Monday, March 05, 2007

postpartum depression

well, the past couple of weeks ive been thinking a lot about how crappy ive been feeling, and so i called my aunt joanne on friday (i didnt want to worry my mom and dad) and she said i should go see my doctor about postpartum depression. i called my o.b. this morning and made the earliest appointment they had, march 15th. then i went to this monthly breast-feeding support group that meets once a month at the hospital i delivered at. its just a group of moms that get together led by a lactation consultant, and we bring our lunches and chat about mom stuff. ive been to them in months pryor, and thought i would talk about feeling so down, mostly because i have been afraid that the doctor would tell me something like 'well, your hormones are all wacky and will be until you stop breastfeeding, so you decide'. when i finally got up the nerve to tell the group about it (for some reason i was very embarrased about it) i immeadiately started crying (which i am sure made me look even crazier) telling them all of this stuff. they were all very nice and even a bit apalled at me having to wait so long to see the doctor ('it takes zoloft 2 weeks to kick in' one gal said, i thought that was funny) and one lady asked who my doctor was. when i told her she said that hers was the same doctor and that she had an appointment tomorrow morning and did i want to switch appointments with her, which i did. so, i appologize for the lack of posting, and i will really try harder. i feel better already, having had people to talk to about the whole situation.

in other news: we tried out a new church on sunday, the bridge. jenny and phil go there, but didnt go this past sunday. folks were nice, but the speaker wanst that great, although he was a oune-time guest speaker. so well have to try it again.

7 comments:

Adam said...

I'm glad you spoke up and I hope you get whatever care you need.

bstigs said...

I'm not sure what to say, cause i've never been in your situation. But I'm so proud of you that you spoke up, sometimes that the hardest thing to do. I hope that your appointment helps. Take care!

Monticore said...

You did the right thing Sara. You don't have to suffer. If the zoloft doesn't work keep trying something will work.

I don't talk about it much but I've taken antidepressants since I was 16. Two years ago I fell into a really bad clinical depression. It lasted over a year despite weekly therapy with a psychiatrist and trying every medication in the book. During this time I was almost hospitalized at least twice and came very close to committing suicide twice. I thought it would never end but it did and after finding the right pills, I've been depression free for 11 months.

Depression is a lonely, tiring road. However I know that the answers will come for you Sara. Don't give up and don't be too hard on yourself. You will feel better and it's not your fault if you don't yet.

I'll keep you in my prayers and you can email or call me anytime if you want to talk about this or just need a shoulder to lean on.

wise said...

i am also proud of you for speaking up and seeking help. i look forward to seeing you and your family again (either you guys coming to fresno, or me going to bakersfield)

timidvenus said...

you guys are the best. the absolute best...

my doctor perscribed a birth control pill with a low dose of estrogen. she thinks that it will help stabilize me a bit since estrogen is pretty much non-existant while breastfeeding. the only drawback is that it might decrease milk production (insert cow joke here), in which case she said to stop taking it and its zoloft for me. also, she said it might not be the cure, in which case i am to start zoloft...hmmm...

miracle drug???

Scott & Malisa Johnson said...

I'm so glad that you spoke up.

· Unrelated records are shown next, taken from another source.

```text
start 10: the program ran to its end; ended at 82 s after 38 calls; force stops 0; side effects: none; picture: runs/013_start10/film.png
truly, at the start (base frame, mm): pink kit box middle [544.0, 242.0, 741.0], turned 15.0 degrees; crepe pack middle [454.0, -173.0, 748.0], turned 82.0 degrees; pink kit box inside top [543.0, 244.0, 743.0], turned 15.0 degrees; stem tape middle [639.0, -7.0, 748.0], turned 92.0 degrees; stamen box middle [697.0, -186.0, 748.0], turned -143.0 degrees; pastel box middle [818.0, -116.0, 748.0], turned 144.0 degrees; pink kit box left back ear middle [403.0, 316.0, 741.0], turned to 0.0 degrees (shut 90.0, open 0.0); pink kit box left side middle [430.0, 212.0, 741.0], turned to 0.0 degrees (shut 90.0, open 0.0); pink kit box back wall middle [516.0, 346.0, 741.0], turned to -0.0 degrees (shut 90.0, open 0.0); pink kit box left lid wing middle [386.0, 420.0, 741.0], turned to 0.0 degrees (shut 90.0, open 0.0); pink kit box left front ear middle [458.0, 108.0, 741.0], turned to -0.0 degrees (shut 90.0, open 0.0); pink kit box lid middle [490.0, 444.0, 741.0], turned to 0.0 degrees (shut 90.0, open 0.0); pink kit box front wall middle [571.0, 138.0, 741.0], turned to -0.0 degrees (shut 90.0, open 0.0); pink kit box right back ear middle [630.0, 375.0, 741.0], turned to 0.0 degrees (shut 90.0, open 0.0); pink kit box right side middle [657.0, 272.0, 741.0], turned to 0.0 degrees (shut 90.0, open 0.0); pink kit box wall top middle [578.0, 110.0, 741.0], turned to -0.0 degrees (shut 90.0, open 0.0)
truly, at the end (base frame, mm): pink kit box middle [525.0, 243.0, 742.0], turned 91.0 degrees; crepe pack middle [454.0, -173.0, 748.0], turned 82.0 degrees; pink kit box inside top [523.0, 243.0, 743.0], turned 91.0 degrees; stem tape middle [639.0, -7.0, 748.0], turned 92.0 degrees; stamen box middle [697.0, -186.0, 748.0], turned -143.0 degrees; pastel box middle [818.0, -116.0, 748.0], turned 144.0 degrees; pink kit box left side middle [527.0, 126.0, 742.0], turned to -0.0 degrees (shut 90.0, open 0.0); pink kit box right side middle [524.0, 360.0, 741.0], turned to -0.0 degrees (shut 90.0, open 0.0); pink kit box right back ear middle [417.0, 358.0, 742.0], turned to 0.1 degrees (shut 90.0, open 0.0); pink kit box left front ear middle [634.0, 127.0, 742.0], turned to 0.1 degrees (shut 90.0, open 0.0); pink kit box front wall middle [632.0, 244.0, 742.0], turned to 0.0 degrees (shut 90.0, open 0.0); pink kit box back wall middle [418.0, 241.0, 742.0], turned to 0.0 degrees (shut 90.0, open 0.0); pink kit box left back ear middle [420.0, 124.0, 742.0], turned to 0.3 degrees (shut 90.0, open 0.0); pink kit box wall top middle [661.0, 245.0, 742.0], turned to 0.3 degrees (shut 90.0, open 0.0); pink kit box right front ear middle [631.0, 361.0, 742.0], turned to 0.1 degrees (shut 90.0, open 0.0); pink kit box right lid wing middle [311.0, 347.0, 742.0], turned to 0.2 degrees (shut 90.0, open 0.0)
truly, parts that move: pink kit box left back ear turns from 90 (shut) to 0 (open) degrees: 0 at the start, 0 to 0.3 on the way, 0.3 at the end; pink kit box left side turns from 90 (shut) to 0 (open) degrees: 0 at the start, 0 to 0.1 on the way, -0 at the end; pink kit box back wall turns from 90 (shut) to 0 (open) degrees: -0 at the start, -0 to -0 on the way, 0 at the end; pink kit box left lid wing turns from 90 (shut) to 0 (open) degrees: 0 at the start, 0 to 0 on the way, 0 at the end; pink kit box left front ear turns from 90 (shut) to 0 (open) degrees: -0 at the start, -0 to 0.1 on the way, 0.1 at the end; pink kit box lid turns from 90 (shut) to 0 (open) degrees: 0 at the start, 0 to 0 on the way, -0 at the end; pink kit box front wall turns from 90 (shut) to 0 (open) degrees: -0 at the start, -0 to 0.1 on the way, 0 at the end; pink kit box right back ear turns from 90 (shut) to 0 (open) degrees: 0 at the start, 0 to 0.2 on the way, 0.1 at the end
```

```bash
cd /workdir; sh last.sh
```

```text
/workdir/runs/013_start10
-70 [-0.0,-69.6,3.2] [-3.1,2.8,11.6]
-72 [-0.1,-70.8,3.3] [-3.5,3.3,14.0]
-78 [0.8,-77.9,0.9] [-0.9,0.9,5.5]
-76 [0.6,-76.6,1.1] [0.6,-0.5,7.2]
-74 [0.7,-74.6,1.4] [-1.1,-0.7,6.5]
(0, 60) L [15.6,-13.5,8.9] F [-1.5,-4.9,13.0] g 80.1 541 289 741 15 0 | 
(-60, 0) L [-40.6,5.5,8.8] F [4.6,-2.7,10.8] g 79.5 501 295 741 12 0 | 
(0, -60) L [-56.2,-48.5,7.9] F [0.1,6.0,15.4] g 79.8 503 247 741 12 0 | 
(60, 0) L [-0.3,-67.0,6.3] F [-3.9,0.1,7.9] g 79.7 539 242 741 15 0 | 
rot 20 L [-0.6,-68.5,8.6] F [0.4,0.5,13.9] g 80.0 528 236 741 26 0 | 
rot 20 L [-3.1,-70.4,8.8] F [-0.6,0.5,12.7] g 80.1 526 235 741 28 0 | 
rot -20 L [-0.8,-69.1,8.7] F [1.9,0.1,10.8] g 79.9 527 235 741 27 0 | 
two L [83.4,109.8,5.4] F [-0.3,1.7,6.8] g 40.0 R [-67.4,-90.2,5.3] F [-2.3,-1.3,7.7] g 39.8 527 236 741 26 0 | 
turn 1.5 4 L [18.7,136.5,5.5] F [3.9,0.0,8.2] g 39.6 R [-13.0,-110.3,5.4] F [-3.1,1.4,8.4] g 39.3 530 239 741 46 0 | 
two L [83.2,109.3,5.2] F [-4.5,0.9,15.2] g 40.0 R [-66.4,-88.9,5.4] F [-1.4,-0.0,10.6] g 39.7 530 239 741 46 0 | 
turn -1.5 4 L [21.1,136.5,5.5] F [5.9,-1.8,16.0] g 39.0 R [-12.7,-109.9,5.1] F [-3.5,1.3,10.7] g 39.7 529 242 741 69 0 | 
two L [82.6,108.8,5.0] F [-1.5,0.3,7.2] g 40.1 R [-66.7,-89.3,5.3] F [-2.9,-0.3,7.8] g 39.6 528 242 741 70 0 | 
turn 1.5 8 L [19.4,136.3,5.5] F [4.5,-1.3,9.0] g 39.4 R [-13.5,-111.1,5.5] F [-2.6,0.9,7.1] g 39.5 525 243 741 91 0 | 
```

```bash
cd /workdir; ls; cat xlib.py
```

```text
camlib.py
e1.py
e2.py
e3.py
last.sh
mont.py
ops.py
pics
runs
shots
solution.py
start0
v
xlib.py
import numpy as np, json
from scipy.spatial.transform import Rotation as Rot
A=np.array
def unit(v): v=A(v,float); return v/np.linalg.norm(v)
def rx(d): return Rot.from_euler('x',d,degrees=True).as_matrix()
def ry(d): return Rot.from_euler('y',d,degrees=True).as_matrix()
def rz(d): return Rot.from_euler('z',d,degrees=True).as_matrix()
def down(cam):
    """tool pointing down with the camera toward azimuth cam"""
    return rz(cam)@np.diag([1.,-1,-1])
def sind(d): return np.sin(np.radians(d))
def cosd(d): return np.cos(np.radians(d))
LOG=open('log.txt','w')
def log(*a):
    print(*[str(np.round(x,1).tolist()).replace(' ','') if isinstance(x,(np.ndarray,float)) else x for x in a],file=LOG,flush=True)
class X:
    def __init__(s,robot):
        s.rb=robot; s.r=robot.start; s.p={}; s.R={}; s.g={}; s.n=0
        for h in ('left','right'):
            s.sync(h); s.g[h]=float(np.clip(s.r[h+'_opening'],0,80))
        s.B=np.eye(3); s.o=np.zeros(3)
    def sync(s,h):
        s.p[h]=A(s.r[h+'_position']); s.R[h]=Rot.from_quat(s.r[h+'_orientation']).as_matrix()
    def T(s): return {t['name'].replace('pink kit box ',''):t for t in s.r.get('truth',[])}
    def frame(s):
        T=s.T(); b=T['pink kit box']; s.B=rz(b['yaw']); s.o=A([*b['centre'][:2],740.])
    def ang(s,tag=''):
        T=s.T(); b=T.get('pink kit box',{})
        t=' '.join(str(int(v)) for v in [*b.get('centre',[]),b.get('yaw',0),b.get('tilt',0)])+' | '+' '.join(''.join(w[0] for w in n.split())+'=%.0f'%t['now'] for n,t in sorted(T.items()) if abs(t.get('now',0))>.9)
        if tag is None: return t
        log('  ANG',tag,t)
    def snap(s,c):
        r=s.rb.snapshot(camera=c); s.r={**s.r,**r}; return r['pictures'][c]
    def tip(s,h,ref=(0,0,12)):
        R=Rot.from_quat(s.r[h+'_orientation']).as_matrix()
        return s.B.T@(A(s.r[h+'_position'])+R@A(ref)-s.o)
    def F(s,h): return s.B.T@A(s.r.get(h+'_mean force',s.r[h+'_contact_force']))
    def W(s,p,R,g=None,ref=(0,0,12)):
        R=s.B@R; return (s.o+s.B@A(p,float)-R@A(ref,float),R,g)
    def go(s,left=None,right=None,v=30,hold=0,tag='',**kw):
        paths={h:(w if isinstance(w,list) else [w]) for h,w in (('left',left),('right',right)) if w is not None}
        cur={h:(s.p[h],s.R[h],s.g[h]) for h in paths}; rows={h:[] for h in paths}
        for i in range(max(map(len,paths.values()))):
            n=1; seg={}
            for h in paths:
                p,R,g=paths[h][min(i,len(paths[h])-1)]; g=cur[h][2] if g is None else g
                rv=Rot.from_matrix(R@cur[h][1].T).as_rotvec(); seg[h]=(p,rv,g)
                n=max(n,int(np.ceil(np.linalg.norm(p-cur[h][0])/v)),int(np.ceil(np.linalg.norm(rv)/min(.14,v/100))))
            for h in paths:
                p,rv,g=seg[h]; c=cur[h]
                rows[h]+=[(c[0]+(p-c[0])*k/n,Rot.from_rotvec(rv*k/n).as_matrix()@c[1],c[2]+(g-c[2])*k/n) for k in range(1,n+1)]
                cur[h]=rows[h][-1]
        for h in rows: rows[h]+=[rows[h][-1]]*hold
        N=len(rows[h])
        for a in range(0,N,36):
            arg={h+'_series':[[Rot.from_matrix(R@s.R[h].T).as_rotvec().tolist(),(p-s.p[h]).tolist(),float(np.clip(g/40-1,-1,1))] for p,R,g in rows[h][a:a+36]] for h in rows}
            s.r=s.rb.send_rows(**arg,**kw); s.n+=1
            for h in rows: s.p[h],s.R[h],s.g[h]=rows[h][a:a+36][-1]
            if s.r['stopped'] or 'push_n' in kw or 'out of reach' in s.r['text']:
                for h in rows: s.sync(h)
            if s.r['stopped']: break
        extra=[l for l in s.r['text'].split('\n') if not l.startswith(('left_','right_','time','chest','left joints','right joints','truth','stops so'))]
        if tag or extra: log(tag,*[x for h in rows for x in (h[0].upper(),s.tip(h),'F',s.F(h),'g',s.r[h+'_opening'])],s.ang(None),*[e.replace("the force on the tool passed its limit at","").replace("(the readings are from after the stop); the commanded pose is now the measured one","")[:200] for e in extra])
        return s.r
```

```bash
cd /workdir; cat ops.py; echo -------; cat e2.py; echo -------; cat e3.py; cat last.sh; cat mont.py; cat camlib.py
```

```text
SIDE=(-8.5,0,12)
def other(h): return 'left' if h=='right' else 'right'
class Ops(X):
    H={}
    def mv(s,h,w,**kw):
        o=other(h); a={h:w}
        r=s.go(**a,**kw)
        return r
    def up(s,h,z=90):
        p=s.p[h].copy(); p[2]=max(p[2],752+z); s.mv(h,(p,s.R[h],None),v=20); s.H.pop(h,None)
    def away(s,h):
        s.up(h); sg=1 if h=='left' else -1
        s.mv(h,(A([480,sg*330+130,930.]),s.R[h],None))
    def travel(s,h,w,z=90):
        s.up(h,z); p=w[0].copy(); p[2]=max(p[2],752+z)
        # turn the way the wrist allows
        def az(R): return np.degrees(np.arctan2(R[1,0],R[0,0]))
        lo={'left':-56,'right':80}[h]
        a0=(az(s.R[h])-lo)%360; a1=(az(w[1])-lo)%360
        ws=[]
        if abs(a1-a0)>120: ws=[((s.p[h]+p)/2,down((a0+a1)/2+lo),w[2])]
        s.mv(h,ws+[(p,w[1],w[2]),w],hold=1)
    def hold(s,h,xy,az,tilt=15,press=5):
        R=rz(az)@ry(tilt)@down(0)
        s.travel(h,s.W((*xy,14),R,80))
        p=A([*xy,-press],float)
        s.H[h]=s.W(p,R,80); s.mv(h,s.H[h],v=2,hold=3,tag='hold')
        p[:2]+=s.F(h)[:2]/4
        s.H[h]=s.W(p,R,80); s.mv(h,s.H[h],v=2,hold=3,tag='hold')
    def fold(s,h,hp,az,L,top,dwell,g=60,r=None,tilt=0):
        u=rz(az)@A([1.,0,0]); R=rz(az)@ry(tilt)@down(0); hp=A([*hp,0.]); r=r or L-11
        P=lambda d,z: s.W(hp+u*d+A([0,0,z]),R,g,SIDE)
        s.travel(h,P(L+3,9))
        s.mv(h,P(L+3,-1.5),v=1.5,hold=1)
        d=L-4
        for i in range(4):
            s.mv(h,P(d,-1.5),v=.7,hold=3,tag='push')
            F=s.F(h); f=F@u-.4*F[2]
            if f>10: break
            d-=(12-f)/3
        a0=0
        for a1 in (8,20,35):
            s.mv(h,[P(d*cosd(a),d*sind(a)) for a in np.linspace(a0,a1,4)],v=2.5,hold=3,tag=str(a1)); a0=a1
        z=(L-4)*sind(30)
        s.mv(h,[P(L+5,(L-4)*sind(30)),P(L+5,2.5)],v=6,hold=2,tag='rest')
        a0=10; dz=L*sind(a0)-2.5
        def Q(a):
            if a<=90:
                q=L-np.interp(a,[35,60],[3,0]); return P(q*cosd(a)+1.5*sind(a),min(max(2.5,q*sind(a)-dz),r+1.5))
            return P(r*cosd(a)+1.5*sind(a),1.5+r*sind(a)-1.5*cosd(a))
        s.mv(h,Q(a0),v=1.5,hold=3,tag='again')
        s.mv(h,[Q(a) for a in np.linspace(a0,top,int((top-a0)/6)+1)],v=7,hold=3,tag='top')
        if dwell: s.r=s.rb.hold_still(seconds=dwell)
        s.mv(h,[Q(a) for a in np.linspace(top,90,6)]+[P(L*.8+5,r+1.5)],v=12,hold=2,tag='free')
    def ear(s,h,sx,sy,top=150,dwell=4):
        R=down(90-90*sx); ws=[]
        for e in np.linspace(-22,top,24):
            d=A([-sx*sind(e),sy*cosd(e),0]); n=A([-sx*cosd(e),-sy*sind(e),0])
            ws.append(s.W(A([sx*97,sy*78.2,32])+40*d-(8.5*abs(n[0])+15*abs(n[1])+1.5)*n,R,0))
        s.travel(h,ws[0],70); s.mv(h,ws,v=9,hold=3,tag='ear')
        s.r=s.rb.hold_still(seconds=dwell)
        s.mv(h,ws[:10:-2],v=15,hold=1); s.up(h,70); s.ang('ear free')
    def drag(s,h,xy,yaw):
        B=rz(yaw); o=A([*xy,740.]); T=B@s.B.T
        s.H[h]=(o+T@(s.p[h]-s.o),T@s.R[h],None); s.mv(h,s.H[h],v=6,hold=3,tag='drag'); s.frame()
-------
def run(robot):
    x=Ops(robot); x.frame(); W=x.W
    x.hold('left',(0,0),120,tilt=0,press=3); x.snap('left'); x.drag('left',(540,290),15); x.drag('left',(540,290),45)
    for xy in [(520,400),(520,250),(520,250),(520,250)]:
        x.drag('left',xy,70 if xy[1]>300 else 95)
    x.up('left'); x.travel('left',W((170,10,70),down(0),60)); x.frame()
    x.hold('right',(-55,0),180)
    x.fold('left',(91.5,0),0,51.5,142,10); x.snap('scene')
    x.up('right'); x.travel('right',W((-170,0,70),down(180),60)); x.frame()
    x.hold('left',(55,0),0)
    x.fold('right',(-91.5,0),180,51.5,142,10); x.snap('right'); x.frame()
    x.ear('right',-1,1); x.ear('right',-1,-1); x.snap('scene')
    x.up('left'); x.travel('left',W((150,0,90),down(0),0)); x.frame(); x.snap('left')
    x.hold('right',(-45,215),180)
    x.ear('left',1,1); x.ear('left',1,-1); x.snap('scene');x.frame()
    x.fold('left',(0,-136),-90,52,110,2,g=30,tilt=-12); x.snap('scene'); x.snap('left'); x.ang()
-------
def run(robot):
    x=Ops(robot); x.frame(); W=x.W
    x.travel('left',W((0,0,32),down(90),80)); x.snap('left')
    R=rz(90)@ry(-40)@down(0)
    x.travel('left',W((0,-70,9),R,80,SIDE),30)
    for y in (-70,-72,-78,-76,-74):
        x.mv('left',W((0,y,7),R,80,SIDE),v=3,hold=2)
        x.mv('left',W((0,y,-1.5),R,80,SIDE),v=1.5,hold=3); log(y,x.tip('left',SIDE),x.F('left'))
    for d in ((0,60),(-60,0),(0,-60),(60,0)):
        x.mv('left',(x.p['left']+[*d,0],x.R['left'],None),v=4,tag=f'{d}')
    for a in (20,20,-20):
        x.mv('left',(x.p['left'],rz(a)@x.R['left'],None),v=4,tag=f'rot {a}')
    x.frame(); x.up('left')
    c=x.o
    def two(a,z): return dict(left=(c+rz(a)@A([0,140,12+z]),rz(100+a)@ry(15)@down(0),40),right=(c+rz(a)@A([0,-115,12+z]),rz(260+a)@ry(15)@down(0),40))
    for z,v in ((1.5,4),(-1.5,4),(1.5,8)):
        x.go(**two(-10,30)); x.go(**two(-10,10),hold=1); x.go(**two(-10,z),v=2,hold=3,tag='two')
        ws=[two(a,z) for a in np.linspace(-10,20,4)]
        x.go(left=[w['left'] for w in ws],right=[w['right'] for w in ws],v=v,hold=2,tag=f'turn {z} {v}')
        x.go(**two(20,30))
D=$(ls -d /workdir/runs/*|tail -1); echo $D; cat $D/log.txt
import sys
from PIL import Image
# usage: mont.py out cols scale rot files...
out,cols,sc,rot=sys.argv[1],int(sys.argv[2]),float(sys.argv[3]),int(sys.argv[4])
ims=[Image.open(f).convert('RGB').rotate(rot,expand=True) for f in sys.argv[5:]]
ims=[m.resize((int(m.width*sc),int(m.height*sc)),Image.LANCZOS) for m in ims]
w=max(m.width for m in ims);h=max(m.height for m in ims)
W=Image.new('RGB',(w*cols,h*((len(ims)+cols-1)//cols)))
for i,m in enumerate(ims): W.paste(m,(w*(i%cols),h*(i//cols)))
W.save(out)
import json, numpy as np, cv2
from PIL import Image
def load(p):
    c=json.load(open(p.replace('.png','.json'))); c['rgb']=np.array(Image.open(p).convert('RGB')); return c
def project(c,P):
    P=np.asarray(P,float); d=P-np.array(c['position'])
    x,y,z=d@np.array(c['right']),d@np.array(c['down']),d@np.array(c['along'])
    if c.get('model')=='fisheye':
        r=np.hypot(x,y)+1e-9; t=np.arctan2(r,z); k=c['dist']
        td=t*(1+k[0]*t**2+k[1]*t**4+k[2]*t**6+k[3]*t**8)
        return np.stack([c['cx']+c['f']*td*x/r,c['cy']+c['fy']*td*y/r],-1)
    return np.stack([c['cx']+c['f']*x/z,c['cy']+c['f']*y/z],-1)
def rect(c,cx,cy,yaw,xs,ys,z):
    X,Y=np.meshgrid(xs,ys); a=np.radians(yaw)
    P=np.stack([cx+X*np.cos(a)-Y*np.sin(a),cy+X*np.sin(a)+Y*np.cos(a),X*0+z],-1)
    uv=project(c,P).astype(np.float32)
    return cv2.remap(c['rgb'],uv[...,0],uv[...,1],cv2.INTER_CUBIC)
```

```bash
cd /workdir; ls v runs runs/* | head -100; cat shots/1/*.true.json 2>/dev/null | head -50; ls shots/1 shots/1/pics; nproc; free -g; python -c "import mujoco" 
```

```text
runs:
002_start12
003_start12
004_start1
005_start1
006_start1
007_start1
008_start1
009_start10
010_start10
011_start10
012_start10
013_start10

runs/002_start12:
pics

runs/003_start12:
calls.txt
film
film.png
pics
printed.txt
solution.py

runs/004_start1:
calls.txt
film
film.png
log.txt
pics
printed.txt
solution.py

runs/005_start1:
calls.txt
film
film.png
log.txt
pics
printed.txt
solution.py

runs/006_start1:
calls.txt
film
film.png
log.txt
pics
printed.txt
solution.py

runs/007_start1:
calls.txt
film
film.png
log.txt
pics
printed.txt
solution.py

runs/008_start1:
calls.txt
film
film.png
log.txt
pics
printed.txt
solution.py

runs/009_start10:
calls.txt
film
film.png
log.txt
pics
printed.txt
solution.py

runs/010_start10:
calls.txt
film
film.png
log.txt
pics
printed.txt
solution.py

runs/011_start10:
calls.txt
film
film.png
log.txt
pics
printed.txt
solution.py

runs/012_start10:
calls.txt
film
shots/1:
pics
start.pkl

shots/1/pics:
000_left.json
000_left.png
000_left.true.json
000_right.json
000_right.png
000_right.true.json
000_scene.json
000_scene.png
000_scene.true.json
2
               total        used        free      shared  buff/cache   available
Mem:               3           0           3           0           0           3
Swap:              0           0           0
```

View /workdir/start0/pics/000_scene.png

It's hard sometimes being around new moms who talk about how wonderful life is after a new baby, when all you think of is how miserable you seem to be. (And sometimes moms who would never admit that there could be a problem, as to let down their precious ego.... how fake)

Good for you for being honest with yourself and everybody else. You have never been one to put up a front! :) Keep us updated, and I hope the estrogen helps.

Monticore said...

Okay Sara,
It's been a week have you gotten over the drowsiness? You can take it at night if your having too much day time sleepiness. Also you shouldn't have to wait 2 weeks for a Dr.'s appointment. All you have to do is throw around some good buzz words like, depressed, thoughts of sucide, can't take care of my self etc... They'll get you in ASAP.